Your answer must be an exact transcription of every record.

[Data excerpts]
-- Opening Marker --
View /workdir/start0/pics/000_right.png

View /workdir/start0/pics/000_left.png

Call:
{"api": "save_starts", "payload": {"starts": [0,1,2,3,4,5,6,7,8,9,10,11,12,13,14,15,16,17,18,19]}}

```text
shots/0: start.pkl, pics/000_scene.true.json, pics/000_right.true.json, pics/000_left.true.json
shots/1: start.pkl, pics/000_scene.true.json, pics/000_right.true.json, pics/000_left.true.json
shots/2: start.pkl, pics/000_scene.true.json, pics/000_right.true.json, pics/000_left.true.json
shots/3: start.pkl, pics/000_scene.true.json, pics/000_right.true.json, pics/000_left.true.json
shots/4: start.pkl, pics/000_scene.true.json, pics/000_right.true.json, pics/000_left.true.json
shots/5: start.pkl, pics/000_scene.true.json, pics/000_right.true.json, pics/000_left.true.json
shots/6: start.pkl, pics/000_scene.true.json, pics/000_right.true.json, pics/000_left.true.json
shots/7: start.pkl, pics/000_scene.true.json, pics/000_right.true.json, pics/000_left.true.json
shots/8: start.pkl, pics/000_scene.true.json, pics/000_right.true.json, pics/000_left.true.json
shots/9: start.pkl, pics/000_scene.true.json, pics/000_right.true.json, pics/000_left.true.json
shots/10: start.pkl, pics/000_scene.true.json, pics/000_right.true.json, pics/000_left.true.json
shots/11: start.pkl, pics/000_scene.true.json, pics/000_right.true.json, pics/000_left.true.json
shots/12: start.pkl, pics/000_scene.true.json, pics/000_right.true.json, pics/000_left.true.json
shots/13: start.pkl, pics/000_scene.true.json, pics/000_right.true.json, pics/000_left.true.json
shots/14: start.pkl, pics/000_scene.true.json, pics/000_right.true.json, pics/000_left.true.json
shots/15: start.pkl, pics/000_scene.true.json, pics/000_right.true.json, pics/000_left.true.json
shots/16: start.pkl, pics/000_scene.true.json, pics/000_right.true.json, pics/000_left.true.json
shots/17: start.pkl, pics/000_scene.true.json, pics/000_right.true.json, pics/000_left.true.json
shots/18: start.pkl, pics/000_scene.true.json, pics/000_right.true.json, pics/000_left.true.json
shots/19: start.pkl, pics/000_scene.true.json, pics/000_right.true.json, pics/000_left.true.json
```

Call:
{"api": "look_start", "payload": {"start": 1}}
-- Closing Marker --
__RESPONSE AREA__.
View /workdir/start0/pics/000_right.png

View /workdir/start0/pics/000_left.png

Call:
{"api": "save_starts", "payload": {"starts": [0,1,2,3,4,5,6,7,8,9,10,11,12,13,14,15,16,17,18,19]}}

```text
shots/0: start.pkl, pics/000_scene.true.json, pics/000_right.true.json, pics/000_left.true.json
shots/1: start.pkl, pics/000_scene.true.json, pics/000_right.true.json, pics/000_left.true.json
shots/2: start.pkl, pics/000_scene.true.json, pics/000_right.true.json, pics/000_left.true.json
shots/3: start.pkl, pics/000_scene.true.json, pics/000_right.true.json, pics/000_left.true.json
shots/4: start.pkl, pics/000_scene.true.json, pics/000_right.true.json, pics/000_left.true.json
shots/5: start.pkl, pics/000_scene.true.json, pics/000_right.true.json, pics/000_left.true.json
shots/6: start.pkl, pics/000_scene.true.json, pics/000_right.true.json, pics/000_left.true.json
shots/7: start.pkl, pics/000_scene.true.json, pics/000_right.true.json, pics/000_left.true.json
shots/8: start.pkl, pics/000_scene.true.json, pics/000_right.true.json, pics/000_left.true.json
shots/9: start.pkl, pics/000_scene.true.json, pics/000_right.true.json, pics/000_left.true.json
shots/10: start.pkl, pics/000_scene.true.json, pics/000_right.true.json, pics/000_left.true.json
shots/11: start.pkl, pics/000_scene.true.json, pics/000_right.true.json, pics/000_left.true.json
shots/12: start.pkl, pics/000_scene.true.json, pics/000_right.true.json, pics/000_left.true.json
shots/13: start.pkl, pics/000_scene.true.json, pics/000_right.true.json, pics/000_left.true.json
shots/14: start.pkl, pics/000_scene.true.json, pics/000_right.true.json, pics/000_left.true.json
shots/15: start.pkl, pics/000_scene.true.json, pics/000_right.true.json, pics/000_left.true.json
shots/16: start.pkl, pics/000_scene.true.json, pics/000_right.true.json, pics/000_left.true.json
shots/17: start.pkl, pics/000_scene.true.json, pics/000_right.true.json, pics/000_left.true.json
shots/18: start.pkl, pics/000_scene.true.json, pics/000_right.true.json, pics/000_left.true.json
shots/19: start.pkl, pics/000_scene.true.json, pics/000_right.true.json, pics/000_left.true.json
```

Call:
{"api": "look_start", "payload": {"start": 1}}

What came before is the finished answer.